The 250th Anniversary of this Country is an ideal time to remember the Veterans from Dedham who gave their full measure to win the Freedom and Democracy we celebrate this year. The number of soldiers from Dedham who fought in the Revolution, including the outlying Parishes, is over 600 according to A List of Revolutionary Soldiers Who Served Dedham in the Revolution, 1775-1783 published in 1917 by the Dedham Historical Society (Now the Dedham Museum and Archive).
Over 100 of these honored dead are interred or memorialized in the Old Village Cemetery on Village Avenue, one of America’s most ancient Colonial Cemeteries. Men like Ebenezer Paul who marched under the command of Captain Aaron Fuller and helped to build the fortifications on Dorchester Heights from which the cannons placed by Col. Henry Knox forced the British to evacuate Boston; women like Rebecca Whiting Guild, daughter of Revolutionary War veteran Joseph Whiting, who, as a young girl knitted socks for the soldiers of the Revolution, and at 90 for the men going off to the Civil War. The Old Village Cemetery is the final resting place for many of Dedham’s most prominent citizens. The ground for the Cemetery was set aside in 1636, the year that the Town was incorporated, which means that in 10 years both will celebrate a 400th birthday.

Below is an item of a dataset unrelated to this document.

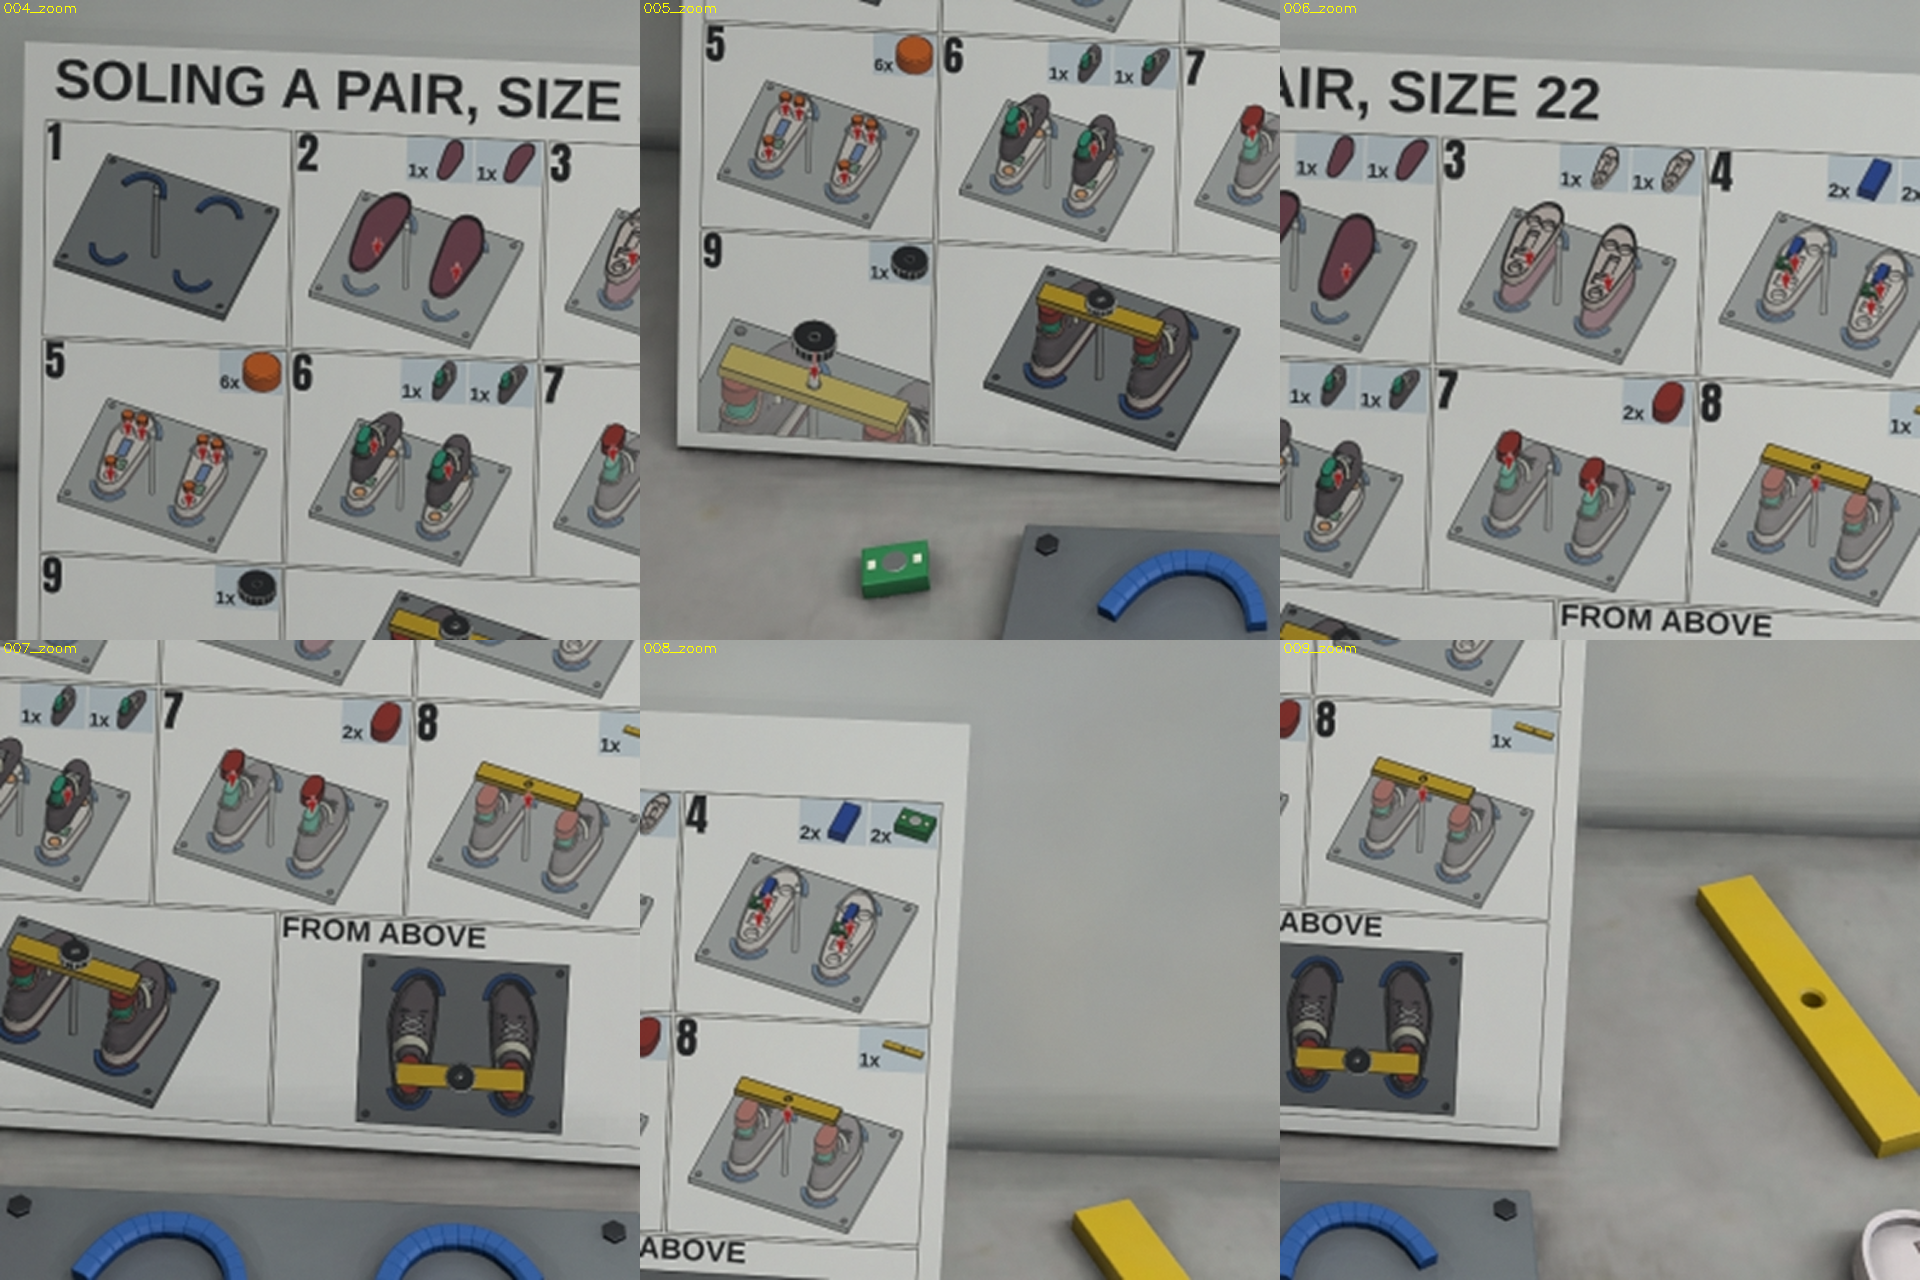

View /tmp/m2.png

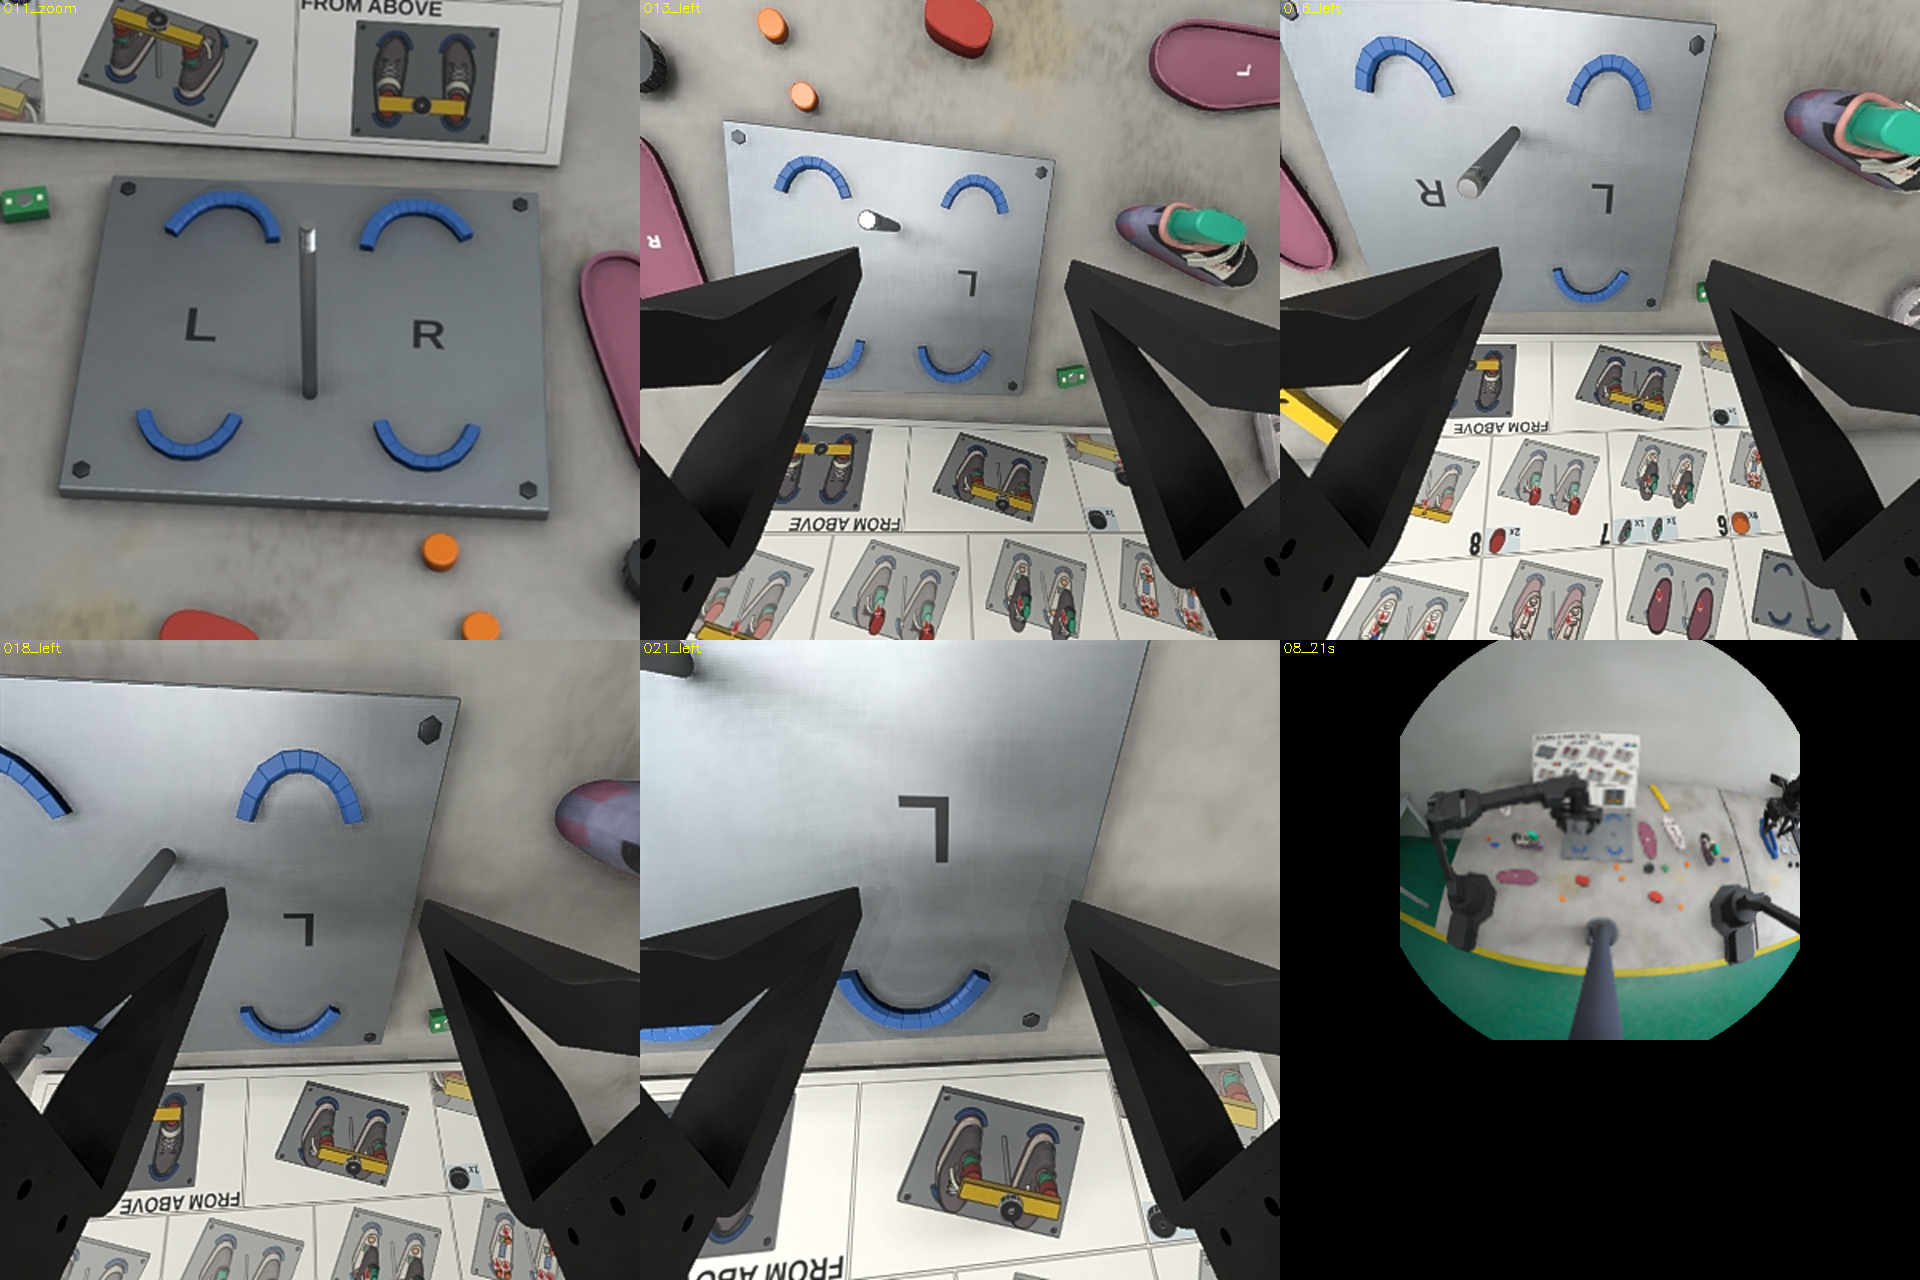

For the past 9 years the Dedham Village Preservation Association has been working in cooperation with Joe Flanagan, Director of the Dedham DPW, to repair and restore sites within the Cemetery that were in danger of being lost. This year, with a generous grant from the Dedham Savings Community Foundation, we are planning to restore the eroding plot of the Farrington Family, which contributed importantly to the Town’s historic legacy. The Old Village Cemetery is one of Dedham’s most visited historic resources for tourists and genealogists, and a gem in the rich panoply of Dedham’s important place in American History.